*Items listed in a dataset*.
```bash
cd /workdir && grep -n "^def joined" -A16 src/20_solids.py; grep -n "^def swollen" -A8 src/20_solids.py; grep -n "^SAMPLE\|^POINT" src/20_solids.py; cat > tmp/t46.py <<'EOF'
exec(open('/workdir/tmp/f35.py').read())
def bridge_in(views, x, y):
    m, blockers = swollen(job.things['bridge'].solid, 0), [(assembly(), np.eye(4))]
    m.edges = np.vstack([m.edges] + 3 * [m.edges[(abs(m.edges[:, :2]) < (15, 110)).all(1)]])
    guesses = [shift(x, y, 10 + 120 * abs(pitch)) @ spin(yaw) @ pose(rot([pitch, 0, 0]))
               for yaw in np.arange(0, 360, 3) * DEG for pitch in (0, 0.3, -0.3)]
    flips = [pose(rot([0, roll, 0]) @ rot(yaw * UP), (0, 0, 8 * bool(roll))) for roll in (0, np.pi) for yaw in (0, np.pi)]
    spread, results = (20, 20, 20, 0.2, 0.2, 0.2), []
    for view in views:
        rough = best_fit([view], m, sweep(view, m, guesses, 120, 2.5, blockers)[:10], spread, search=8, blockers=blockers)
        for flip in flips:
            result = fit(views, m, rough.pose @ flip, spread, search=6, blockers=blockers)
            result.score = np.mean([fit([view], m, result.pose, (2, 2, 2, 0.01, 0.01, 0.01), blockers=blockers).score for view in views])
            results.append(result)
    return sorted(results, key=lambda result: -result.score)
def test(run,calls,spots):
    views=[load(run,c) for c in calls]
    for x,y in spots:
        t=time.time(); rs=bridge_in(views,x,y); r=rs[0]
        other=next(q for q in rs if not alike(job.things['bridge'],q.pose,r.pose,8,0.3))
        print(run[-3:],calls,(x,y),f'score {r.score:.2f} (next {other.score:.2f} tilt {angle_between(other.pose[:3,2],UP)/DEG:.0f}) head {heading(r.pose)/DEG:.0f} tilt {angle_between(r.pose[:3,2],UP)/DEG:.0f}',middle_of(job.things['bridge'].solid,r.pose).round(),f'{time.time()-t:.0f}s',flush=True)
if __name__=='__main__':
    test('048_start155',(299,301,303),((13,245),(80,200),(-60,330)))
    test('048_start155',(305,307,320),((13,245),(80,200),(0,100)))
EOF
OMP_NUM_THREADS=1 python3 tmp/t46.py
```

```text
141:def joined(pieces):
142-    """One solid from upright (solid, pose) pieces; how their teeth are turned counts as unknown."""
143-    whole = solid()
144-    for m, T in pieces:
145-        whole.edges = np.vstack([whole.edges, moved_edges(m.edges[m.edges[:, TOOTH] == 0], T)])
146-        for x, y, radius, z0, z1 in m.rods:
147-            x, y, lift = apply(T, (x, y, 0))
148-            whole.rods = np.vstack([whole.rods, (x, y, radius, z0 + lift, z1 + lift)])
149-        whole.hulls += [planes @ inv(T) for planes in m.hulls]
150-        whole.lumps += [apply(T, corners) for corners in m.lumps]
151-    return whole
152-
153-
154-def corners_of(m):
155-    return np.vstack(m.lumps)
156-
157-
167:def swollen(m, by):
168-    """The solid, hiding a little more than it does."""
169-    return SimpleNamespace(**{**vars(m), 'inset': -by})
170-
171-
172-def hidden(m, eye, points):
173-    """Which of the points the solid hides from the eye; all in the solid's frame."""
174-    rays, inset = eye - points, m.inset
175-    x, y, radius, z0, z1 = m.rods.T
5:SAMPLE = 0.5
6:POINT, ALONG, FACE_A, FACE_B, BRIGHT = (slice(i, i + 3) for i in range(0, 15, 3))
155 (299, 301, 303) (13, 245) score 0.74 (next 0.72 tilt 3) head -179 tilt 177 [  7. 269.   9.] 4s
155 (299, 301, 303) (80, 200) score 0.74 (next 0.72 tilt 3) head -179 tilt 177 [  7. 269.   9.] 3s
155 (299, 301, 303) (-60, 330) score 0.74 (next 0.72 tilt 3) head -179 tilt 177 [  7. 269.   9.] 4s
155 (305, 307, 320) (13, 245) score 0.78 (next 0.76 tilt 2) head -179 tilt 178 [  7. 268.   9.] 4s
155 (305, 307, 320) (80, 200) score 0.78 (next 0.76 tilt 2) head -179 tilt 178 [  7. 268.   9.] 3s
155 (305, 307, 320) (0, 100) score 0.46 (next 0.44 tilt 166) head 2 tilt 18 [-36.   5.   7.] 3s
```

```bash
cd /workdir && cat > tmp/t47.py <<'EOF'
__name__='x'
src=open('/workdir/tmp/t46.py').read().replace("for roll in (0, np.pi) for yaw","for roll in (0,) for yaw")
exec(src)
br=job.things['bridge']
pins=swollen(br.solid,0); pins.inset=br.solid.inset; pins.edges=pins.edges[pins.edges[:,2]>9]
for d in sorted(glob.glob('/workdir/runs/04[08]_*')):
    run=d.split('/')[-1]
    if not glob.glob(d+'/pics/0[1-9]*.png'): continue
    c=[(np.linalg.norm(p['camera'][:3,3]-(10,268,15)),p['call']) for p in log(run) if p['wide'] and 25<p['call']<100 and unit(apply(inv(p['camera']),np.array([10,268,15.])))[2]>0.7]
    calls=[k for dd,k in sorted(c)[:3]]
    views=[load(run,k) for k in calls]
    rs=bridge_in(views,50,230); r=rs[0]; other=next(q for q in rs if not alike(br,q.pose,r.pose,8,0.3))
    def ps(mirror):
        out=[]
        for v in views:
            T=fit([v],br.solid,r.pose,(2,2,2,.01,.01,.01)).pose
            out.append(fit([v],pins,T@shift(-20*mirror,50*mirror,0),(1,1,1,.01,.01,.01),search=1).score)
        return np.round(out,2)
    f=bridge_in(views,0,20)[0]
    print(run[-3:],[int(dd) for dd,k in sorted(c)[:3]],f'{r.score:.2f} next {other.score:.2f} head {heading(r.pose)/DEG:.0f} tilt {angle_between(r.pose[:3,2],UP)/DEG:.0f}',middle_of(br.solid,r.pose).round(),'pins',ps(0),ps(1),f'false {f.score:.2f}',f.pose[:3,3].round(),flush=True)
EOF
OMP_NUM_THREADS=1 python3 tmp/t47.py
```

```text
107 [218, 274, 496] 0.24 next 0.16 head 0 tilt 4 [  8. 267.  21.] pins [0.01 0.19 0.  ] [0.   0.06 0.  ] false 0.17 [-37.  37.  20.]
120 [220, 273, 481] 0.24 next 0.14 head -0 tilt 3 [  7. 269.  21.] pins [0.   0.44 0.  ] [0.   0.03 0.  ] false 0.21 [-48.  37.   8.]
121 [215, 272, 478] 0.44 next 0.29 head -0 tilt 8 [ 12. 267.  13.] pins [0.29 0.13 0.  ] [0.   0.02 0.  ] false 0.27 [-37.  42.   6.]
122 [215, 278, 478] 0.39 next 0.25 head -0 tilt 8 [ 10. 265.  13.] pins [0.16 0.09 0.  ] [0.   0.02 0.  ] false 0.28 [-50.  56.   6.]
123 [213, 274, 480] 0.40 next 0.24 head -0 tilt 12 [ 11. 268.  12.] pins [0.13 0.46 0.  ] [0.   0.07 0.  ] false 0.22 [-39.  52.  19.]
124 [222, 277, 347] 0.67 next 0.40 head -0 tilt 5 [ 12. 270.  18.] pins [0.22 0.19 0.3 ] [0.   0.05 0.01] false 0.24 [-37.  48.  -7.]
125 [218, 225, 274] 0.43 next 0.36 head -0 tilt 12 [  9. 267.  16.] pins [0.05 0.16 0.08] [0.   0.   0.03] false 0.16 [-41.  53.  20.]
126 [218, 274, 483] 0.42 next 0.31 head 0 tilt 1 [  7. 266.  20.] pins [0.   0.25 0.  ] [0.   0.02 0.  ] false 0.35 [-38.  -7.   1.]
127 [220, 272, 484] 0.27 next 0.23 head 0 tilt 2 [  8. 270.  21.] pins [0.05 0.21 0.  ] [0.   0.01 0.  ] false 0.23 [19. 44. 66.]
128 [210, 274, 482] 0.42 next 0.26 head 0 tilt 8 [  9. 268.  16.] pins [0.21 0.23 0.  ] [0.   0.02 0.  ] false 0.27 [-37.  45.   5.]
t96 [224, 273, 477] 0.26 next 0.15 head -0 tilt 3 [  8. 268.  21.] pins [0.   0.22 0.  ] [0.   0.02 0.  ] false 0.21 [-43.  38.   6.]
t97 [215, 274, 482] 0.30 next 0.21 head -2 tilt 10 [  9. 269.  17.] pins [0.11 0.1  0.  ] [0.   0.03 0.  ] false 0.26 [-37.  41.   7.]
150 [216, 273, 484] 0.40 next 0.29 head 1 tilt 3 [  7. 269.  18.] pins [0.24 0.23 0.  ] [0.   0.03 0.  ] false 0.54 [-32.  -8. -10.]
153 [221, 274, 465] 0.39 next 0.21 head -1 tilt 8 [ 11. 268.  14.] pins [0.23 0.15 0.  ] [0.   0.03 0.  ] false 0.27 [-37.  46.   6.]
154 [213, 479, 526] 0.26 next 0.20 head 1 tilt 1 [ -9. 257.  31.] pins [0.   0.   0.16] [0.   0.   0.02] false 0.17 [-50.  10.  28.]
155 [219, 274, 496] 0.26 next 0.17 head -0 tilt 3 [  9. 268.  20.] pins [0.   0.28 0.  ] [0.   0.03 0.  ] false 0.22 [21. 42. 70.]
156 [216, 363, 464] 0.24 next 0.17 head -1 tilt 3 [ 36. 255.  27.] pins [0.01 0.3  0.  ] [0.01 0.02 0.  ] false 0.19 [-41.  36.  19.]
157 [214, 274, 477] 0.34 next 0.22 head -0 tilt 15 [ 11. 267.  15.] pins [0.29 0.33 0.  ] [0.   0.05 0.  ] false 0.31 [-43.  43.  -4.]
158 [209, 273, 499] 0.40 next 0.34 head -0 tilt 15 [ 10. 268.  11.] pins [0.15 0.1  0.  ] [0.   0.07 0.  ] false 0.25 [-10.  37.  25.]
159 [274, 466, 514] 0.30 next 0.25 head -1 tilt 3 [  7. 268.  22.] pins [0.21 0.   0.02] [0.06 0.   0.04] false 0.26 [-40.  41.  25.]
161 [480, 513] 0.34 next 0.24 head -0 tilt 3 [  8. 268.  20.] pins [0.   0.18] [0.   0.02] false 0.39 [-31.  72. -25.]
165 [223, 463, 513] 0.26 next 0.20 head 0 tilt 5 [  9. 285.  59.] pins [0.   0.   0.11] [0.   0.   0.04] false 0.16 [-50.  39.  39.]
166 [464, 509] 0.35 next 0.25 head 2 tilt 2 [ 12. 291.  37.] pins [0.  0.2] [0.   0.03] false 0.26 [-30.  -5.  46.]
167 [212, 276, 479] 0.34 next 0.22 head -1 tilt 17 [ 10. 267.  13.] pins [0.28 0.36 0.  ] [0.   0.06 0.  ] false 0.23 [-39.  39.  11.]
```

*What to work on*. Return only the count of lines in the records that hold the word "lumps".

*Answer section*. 2